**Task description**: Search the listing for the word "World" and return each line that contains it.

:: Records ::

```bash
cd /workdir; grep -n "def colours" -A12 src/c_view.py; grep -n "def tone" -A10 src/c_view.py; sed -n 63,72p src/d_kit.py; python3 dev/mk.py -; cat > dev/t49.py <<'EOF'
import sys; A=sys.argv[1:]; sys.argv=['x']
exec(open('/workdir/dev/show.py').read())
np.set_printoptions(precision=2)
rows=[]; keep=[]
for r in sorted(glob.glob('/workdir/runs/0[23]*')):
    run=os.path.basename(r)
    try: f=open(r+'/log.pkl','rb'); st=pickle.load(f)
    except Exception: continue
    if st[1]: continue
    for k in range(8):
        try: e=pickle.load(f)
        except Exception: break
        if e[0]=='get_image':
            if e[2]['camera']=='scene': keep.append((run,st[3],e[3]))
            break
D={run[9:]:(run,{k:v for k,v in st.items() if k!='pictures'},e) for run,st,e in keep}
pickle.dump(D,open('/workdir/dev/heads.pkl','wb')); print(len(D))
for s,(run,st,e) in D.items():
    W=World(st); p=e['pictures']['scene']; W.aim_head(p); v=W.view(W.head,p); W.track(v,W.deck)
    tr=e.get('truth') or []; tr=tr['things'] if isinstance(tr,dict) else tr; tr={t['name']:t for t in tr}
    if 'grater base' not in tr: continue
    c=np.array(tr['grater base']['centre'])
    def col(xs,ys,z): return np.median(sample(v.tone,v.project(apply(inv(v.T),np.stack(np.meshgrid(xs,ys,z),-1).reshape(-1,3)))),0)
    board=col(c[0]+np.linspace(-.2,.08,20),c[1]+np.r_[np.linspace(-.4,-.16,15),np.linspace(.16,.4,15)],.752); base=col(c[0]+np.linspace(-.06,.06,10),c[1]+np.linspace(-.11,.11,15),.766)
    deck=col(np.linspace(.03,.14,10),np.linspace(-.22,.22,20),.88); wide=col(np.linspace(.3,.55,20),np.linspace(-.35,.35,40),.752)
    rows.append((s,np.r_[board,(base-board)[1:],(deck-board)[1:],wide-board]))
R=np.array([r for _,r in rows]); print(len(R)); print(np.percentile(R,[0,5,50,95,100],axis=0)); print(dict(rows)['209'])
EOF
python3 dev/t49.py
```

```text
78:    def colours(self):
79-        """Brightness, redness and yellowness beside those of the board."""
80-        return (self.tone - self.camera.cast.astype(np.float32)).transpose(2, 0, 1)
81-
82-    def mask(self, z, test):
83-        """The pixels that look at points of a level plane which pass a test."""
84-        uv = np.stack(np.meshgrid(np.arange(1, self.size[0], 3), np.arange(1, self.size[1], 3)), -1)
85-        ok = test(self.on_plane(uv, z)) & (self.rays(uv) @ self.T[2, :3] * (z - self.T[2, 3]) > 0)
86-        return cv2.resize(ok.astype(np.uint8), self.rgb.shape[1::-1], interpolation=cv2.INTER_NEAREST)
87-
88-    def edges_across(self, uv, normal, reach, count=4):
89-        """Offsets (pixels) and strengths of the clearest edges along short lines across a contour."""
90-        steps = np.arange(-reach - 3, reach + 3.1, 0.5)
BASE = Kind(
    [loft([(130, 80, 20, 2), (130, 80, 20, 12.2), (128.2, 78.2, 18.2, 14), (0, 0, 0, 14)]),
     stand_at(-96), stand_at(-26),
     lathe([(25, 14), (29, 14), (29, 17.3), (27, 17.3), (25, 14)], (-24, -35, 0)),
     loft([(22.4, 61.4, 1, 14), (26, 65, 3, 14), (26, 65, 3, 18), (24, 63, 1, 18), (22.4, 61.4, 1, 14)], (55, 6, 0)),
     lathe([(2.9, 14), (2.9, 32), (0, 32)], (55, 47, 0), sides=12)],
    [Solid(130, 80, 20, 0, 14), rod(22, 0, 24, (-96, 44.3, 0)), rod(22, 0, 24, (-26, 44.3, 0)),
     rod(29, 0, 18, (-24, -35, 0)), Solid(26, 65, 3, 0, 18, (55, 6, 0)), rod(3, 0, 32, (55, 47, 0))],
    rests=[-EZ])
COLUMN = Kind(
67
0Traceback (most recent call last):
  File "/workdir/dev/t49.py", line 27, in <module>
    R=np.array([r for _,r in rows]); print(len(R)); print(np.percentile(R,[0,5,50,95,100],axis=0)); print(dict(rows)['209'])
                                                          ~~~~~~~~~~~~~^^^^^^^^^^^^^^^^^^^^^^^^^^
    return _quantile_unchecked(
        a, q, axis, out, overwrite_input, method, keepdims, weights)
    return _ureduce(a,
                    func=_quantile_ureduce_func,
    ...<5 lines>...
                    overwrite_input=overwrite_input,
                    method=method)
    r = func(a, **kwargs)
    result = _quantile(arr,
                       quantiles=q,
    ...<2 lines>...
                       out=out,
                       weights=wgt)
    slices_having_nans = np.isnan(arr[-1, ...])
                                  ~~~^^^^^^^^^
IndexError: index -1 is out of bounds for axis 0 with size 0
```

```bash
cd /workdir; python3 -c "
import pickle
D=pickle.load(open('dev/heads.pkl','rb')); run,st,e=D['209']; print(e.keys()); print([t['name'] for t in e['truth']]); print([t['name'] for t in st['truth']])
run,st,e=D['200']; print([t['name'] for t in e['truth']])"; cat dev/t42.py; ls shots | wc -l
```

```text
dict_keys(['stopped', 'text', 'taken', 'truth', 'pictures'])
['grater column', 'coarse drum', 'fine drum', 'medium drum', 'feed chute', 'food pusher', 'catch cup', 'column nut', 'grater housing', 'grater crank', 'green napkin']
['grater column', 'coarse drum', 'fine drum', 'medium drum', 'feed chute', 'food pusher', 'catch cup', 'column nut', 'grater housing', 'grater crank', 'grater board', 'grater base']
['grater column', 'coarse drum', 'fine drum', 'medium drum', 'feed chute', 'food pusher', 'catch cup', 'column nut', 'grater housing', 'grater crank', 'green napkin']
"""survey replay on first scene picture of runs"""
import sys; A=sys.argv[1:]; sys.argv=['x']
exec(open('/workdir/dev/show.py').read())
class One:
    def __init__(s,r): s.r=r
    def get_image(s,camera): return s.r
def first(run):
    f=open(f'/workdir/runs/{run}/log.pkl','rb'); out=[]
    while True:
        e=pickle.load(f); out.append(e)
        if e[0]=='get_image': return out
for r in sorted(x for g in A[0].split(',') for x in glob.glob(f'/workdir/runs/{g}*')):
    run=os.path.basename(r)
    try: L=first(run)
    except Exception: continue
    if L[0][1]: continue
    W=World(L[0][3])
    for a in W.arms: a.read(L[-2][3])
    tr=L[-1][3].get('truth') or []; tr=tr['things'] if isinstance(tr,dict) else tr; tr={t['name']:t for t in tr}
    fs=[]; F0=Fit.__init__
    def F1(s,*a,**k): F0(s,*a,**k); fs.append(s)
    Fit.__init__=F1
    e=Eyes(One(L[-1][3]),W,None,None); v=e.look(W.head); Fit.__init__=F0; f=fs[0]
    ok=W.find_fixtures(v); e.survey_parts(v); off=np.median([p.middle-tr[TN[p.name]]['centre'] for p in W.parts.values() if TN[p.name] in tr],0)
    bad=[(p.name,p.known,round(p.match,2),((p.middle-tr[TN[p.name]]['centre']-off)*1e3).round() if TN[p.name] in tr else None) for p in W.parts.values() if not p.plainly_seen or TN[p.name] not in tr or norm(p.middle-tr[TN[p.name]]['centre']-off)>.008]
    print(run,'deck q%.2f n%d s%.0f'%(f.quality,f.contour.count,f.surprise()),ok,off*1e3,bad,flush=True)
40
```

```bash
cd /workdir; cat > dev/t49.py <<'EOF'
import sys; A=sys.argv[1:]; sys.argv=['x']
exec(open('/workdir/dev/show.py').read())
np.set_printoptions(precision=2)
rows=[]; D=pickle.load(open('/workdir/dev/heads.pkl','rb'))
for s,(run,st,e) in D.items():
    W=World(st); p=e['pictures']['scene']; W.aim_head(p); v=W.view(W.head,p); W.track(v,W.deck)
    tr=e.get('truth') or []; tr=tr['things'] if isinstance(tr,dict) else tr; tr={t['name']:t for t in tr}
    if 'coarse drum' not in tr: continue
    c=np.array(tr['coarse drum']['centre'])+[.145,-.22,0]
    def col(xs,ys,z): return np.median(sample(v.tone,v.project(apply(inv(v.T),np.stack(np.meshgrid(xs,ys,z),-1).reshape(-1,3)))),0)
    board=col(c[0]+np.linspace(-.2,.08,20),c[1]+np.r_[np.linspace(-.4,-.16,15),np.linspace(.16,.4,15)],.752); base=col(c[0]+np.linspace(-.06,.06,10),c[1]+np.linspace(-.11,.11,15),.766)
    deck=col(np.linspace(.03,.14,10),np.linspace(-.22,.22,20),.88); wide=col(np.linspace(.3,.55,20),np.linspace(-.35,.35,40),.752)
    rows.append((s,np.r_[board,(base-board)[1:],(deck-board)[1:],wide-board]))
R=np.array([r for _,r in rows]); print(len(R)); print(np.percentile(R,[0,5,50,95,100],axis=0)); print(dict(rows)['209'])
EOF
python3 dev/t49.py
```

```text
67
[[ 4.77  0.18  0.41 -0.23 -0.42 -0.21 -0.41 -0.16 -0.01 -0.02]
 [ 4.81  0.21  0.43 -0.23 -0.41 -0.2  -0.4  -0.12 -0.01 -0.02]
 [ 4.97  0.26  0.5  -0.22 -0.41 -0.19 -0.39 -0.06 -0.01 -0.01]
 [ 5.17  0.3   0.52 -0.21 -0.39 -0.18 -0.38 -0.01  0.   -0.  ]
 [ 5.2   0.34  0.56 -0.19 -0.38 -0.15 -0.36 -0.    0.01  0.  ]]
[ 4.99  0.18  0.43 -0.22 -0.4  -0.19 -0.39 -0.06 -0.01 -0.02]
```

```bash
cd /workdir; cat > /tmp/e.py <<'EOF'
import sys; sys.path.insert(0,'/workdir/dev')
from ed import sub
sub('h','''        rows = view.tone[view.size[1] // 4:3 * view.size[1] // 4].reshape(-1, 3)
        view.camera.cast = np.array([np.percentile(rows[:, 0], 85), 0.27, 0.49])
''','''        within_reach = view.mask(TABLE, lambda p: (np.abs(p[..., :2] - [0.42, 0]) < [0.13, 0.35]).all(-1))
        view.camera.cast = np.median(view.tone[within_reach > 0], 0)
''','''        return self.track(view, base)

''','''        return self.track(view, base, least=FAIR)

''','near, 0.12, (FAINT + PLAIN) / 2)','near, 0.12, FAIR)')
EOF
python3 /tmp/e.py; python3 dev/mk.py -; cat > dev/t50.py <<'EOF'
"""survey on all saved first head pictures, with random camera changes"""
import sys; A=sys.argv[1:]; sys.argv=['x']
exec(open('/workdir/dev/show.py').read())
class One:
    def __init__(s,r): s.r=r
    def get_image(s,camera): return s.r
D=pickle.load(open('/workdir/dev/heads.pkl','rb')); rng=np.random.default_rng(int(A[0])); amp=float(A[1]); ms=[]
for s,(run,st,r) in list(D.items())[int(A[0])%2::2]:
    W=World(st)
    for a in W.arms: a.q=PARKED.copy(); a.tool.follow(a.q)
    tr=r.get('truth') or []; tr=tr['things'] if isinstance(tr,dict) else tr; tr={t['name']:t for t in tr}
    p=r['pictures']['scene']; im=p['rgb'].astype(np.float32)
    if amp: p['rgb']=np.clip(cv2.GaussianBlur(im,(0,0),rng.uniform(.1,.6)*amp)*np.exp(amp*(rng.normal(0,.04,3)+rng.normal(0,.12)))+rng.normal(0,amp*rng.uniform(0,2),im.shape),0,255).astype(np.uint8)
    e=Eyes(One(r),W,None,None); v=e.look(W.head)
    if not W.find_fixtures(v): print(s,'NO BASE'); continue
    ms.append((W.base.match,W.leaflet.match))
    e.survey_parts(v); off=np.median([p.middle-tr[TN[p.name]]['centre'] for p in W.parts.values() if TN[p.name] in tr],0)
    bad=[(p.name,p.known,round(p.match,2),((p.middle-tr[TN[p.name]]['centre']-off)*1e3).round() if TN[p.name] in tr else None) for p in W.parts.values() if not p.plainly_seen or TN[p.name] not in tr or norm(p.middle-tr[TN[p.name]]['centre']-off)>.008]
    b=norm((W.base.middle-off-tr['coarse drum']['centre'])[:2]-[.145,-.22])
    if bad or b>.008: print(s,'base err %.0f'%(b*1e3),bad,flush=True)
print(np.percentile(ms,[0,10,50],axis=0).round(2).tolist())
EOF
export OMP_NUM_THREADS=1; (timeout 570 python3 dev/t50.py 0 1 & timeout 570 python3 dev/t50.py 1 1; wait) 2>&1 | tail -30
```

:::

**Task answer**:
    W=World(st); p=e['pictures']['scene']; W.aim_head(p); v=W.view(W.head,p); W.track(v,W.deck)
    W=World(L[0][3])
    W=World(st); p=e['pictures']['scene']; W.aim_head(p); v=W.view(W.head,p); W.track(v,W.deck)
    W=World(st)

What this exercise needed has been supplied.